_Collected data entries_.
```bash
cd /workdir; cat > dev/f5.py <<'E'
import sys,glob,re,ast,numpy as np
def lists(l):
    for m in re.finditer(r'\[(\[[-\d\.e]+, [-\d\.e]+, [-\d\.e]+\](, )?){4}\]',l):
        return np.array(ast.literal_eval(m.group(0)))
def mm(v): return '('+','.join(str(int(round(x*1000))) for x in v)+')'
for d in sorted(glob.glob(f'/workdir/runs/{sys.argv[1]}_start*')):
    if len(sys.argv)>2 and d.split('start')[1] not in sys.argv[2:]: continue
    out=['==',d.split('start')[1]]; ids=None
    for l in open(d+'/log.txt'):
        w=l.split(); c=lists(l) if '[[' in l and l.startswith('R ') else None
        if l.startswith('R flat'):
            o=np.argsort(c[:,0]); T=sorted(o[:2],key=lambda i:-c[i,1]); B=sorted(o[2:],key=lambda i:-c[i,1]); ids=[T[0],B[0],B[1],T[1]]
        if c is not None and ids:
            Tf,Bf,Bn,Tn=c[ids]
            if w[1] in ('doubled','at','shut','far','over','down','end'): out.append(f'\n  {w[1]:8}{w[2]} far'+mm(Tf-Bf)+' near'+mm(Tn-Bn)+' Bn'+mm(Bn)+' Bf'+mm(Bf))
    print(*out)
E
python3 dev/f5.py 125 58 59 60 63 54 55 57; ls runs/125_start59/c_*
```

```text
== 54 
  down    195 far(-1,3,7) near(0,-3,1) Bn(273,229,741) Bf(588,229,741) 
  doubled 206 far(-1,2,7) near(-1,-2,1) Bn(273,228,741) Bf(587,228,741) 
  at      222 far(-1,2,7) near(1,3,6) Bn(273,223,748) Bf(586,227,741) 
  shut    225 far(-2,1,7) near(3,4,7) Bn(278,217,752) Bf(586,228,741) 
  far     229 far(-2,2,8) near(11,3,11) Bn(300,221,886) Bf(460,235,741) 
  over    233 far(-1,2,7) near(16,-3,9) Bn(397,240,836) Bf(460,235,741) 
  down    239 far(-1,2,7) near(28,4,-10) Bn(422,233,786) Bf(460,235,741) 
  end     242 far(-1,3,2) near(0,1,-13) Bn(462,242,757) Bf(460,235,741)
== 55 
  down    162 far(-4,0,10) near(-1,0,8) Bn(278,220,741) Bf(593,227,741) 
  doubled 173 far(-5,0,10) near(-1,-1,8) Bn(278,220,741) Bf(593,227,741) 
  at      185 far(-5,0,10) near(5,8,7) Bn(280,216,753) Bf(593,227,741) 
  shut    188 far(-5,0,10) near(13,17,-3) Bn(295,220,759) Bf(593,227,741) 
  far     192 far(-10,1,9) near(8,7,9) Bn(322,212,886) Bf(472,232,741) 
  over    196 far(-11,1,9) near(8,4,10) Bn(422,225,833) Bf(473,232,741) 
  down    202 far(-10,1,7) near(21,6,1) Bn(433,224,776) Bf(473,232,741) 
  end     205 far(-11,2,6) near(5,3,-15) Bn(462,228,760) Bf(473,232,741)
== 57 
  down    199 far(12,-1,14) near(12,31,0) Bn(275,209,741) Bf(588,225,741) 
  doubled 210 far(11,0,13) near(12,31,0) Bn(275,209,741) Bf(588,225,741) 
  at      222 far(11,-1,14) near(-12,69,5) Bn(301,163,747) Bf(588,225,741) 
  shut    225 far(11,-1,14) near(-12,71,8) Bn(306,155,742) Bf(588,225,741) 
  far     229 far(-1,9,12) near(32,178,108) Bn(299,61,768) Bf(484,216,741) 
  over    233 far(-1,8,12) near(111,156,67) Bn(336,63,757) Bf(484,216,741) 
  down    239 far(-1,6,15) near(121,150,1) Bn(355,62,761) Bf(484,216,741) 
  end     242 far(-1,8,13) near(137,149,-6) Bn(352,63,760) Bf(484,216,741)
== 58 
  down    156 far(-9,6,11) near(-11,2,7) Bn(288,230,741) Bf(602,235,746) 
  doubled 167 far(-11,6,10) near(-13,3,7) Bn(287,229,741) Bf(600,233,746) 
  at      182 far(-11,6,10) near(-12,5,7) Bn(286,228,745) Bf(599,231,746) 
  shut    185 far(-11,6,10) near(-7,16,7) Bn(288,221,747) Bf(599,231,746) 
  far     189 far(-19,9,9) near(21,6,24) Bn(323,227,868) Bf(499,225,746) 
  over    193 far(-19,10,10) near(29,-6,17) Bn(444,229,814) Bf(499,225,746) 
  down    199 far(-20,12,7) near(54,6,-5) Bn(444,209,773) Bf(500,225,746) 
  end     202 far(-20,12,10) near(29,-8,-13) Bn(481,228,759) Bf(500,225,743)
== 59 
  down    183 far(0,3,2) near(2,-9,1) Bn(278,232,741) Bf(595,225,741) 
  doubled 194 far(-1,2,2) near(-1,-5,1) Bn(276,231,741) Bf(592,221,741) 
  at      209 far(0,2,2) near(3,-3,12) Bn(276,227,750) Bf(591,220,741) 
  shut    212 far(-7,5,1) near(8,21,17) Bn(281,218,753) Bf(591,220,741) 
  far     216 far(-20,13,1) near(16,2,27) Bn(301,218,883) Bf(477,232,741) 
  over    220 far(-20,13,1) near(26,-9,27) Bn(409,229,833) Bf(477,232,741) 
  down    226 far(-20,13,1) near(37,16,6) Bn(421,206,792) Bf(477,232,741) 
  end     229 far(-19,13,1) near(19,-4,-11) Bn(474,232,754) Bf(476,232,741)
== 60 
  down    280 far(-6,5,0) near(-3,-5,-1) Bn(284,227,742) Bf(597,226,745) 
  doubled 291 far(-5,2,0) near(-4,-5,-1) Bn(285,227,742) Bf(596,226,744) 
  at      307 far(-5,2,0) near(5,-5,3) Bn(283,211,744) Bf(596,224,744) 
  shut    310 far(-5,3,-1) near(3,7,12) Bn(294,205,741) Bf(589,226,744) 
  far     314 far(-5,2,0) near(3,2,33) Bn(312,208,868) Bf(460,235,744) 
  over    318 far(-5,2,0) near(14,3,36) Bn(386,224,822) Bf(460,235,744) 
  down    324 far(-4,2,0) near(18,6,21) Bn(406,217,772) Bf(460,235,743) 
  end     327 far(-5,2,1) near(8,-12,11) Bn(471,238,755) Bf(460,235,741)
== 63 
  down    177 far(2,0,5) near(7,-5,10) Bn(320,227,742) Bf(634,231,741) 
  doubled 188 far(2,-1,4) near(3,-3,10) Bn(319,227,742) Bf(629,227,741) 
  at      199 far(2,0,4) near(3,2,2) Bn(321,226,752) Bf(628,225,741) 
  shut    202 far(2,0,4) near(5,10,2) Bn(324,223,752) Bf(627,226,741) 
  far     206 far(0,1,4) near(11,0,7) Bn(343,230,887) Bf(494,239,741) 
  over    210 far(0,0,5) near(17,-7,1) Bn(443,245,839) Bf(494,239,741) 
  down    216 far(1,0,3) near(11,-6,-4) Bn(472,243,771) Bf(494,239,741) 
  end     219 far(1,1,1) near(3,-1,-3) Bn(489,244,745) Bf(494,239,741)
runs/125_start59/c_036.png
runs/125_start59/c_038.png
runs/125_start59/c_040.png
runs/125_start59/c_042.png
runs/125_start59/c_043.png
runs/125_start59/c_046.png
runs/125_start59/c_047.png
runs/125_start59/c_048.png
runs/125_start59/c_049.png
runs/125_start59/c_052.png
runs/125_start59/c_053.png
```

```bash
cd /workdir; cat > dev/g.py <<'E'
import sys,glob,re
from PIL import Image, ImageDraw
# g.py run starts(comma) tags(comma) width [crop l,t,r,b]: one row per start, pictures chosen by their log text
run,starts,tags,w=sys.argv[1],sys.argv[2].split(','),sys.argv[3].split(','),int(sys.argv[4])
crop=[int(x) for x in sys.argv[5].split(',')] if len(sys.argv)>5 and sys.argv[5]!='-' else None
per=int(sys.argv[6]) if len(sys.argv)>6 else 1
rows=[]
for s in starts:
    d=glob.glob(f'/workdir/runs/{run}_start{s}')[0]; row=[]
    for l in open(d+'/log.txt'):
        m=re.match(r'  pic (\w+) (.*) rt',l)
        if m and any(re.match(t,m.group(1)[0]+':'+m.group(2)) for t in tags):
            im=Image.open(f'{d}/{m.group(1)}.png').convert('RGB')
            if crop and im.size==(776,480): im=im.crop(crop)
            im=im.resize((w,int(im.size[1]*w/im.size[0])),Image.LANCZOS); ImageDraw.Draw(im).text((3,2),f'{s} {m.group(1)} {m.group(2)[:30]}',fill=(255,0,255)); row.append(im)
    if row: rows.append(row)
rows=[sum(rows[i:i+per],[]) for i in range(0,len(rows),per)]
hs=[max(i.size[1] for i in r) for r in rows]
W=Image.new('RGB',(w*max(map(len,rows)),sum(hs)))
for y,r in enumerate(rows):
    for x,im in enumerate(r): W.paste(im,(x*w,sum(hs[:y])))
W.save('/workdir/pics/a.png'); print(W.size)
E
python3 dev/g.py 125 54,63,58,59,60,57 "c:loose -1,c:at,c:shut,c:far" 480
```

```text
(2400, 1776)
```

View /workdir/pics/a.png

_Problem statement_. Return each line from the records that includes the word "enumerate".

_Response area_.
for y,r in enumerate(rows):
    for x,im in enumerate(r): W.paste(im,(x*w,sum(hs[:y])))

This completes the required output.